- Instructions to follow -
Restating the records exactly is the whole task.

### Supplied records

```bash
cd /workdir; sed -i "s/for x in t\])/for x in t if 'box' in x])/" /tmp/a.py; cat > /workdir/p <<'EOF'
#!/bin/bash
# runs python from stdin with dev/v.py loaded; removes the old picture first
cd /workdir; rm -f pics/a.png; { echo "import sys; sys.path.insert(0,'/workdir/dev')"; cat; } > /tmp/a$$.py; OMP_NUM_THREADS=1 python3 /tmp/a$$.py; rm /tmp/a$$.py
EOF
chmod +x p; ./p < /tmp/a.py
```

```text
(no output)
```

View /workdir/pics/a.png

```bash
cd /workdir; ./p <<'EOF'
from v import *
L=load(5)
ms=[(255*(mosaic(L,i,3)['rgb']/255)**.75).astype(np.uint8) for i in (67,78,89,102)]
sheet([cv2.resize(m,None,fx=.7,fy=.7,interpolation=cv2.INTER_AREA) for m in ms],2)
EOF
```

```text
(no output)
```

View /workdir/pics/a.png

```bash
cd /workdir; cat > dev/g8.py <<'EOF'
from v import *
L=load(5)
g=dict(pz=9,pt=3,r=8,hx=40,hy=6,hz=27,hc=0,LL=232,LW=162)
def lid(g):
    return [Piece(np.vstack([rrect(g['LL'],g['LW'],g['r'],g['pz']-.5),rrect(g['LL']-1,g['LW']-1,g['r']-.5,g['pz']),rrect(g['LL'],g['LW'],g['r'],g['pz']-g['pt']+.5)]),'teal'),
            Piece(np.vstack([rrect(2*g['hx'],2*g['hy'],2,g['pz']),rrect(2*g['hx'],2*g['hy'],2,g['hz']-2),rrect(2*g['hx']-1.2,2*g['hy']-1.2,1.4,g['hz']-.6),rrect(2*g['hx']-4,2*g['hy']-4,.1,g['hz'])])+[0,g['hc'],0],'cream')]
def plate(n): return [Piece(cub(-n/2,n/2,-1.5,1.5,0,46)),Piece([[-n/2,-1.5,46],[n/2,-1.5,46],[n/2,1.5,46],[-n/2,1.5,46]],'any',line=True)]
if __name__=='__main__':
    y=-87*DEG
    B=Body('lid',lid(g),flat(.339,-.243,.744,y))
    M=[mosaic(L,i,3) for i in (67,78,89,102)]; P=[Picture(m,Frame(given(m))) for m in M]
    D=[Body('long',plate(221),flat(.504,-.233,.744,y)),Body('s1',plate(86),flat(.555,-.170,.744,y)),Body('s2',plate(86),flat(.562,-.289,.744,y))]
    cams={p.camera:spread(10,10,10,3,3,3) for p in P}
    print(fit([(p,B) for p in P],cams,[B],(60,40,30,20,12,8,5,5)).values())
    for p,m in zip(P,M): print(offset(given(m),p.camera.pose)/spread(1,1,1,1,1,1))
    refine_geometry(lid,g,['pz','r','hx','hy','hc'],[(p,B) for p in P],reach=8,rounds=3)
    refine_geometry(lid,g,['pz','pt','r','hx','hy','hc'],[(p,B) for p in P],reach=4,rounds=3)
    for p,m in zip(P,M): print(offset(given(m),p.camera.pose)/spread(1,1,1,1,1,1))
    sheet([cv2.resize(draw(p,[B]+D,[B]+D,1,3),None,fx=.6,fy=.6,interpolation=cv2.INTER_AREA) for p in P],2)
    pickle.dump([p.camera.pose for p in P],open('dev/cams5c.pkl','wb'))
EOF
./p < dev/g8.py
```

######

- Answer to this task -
```bash
cd /workdir; sed -i "s/for x in t\])/for x in t if 'box' in x])/" /tmp/a.py; cat > /workdir/p <<'EOF'
#!/bin/bash
# runs python from stdin with dev/v.py loaded; removes the old picture first
cd /workdir; rm -f pics/a.png; { echo "import sys; sys.path.insert(0,'/workdir/dev')"; cat; } > /tmp/a$$.py; OMP_NUM_THREADS=1 python3 /tmp/a$$.py; rm /tmp/a$$.py
EOF
chmod +x p; ./p < /tmp/a.py
```

```text
(no output)
```

View /workdir/pics/a.png

```bash
cd /workdir; ./p <<'EOF'
from v import *
L=load(5)
ms=[(255*(mosaic(L,i,3)['rgb']/255)**.75).astype(np.uint8) for i in (67,78,89,102)]
sheet([cv2.resize(m,None,fx=.7,fy=.7,interpolation=cv2.INTER_AREA) for m in ms],2)
EOF
```

```text
(no output)
```

View /workdir/pics/a.png

```bash
cd /workdir; cat > dev/g8.py <<'EOF'
from v import *
L=load(5)
g=dict(pz=9,pt=3,r=8,hx=40,hy=6,hz=27,hc=0,LL=232,LW=162)
def lid(g):
    return [Piece(np.vstack([rrect(g['LL'],g['LW'],g['r'],g['pz']-.5),rrect(g['LL']-1,g['LW']-1,g['r']-.5,g['pz']),rrect(g['LL'],g['LW'],g['r'],g['pz']-g['pt']+.5)]),'teal'),
            Piece(np.vstack([rrect(2*g['hx'],2*g['hy'],2,g['pz']),rrect(2*g['hx'],2*g['hy'],2,g['hz']-2),rrect(2*g['hx']-1.2,2*g['hy']-1.2,1.4,g['hz']-.6),rrect(2*g['hx']-4,2*g['hy']-4,.1,g['hz'])])+[0,g['hc'],0],'cream')]
def plate(n): return [Piece(cub(-n/2,n/2,-1.5,1.5,0,46)),Piece([[-n/2,-1.5,46],[n/2,-1.5,46],[n/2,1.5,46],[-n/2,1.5,46]],'any',line=True)]
if __name__=='__main__':
    y=-87*DEG
    B=Body('lid',lid(g),flat(.339,-.243,.744,y))
    M=[mosaic(L,i,3) for i in (67,78,89,102)]; P=[Picture(m,Frame(given(m))) for m in M]
    D=[Body('long',plate(221),flat(.504,-.233,.744,y)),Body('s1',plate(86),flat(.555,-.170,.744,y)),Body('s2',plate(86),flat(.562,-.289,.744,y))]
    cams={p.camera:spread(10,10,10,3,3,3) for p in P}
    print(fit([(p,B) for p in P],cams,[B],(60,40,30,20,12,8,5,5)).values())
    for p,m in zip(P,M): print(offset(given(m),p.camera.pose)/spread(1,1,1,1,1,1))
    refine_geometry(lid,g,['pz','r','hx','hy','hc'],[(p,B) for p in P],reach=8,rounds=3)
    refine_geometry(lid,g,['pz','pt','r','hx','hy','hc'],[(p,B) for p in P],reach=4,rounds=3)
    for p,m in zip(P,M): print(offset(given(m),p.camera.pose)/spread(1,1,1,1,1,1))
    sheet([cv2.resize(draw(p,[B]+D,[B]+D,1,3),None,fx=.6,fy=.6,interpolation=cv2.INTER_AREA) for p in P],2)
    pickle.dump([p.camera.pose for p in P],open('dev/cams5c.pkl','wb'))
EOF
./p < dev/g8.py
```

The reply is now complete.